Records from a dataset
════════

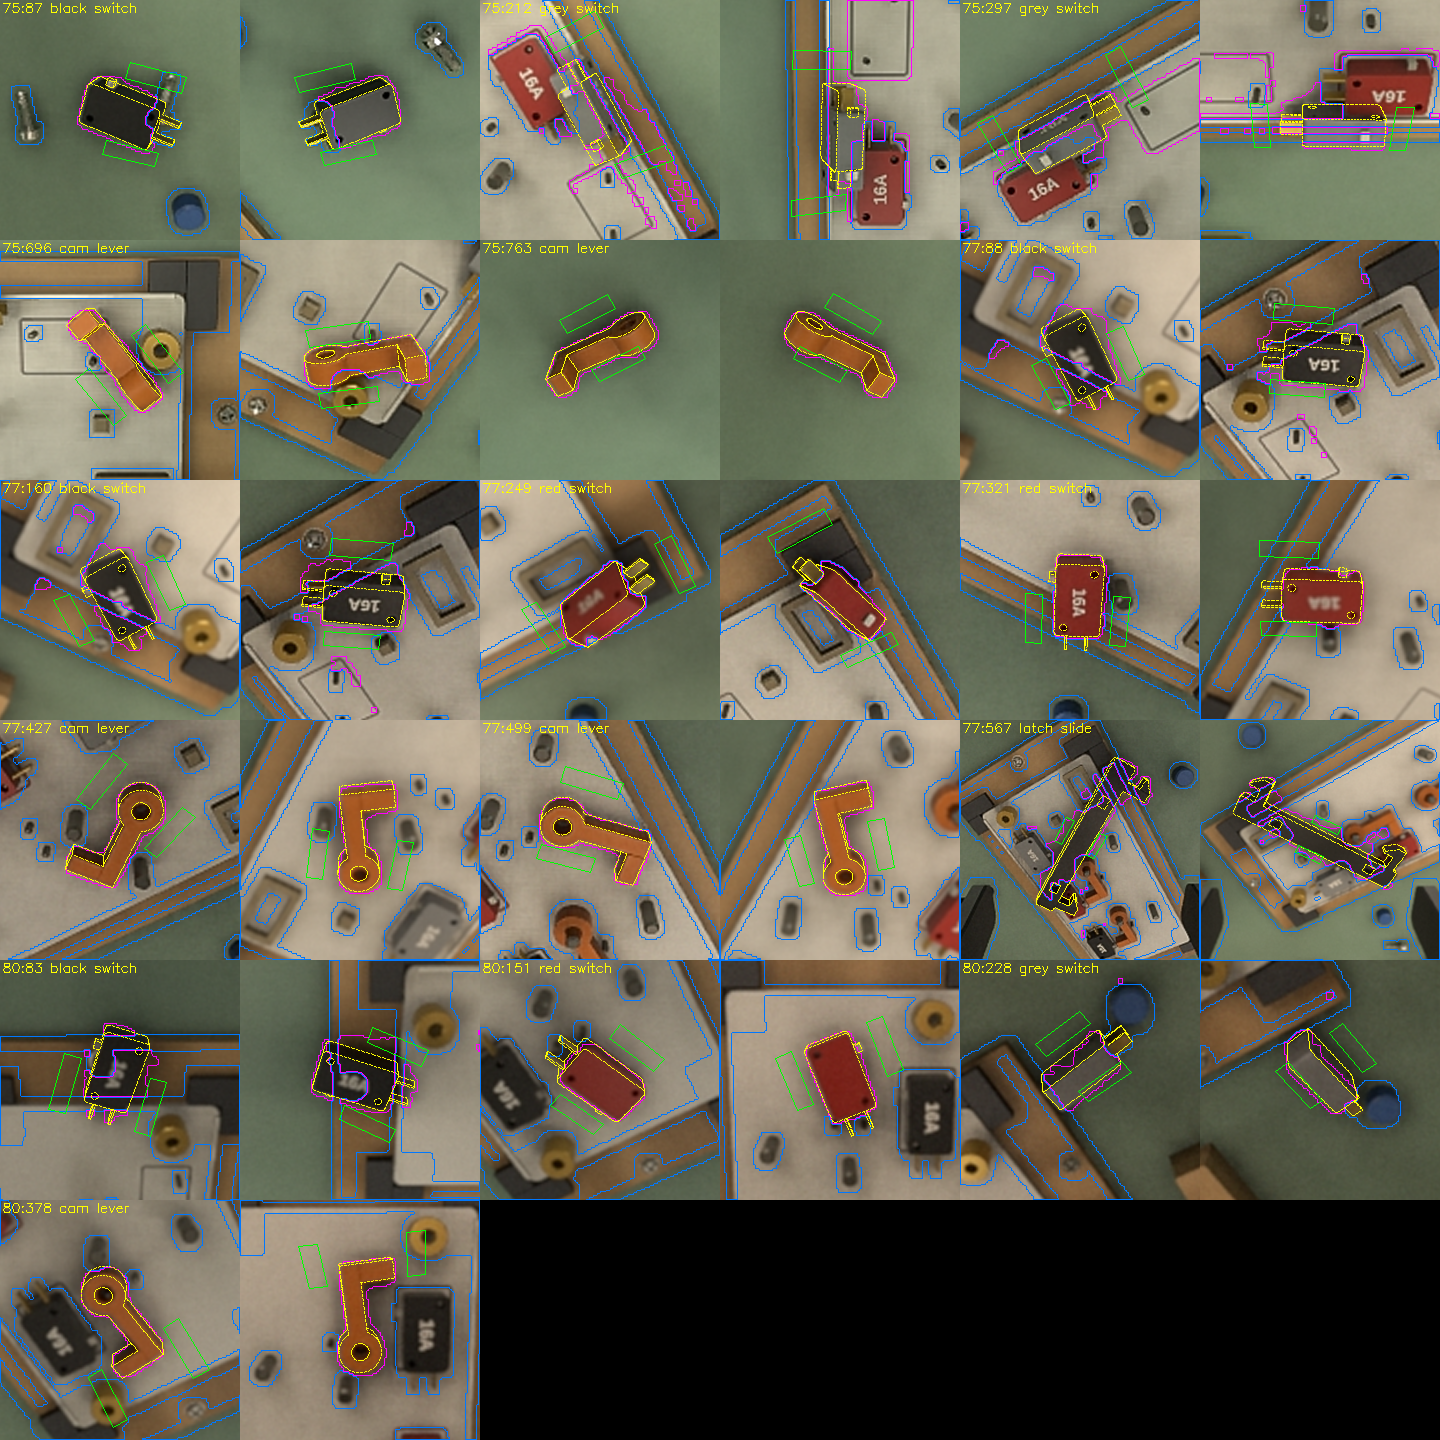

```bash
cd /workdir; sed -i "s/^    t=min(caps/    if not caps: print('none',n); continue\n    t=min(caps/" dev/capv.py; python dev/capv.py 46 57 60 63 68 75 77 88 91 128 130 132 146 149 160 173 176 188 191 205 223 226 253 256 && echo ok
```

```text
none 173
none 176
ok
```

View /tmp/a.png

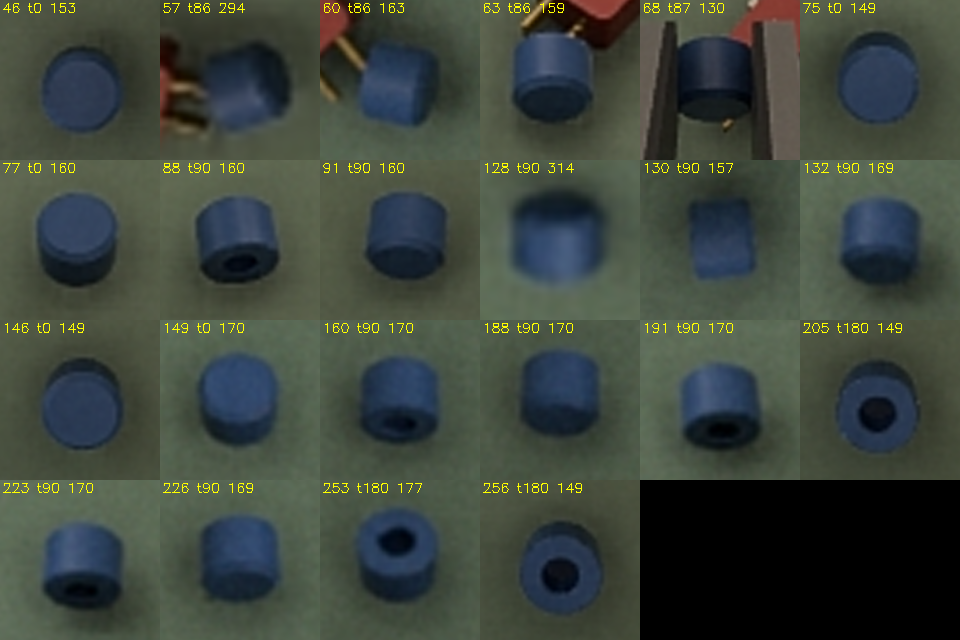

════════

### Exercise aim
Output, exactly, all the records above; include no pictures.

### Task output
```bash
cd /workdir; sed -i "s/^    t=min(caps/    if not caps: print('none',n); continue\n    t=min(caps/" dev/capv.py; python dev/capv.py 46 57 60 63 68 75 77 88 91 128 130 132 146 149 160 173 176 188 191 205 223 226 253 256 && echo ok
```

```text
none 173
none 176
ok
```

View /tmp/a.png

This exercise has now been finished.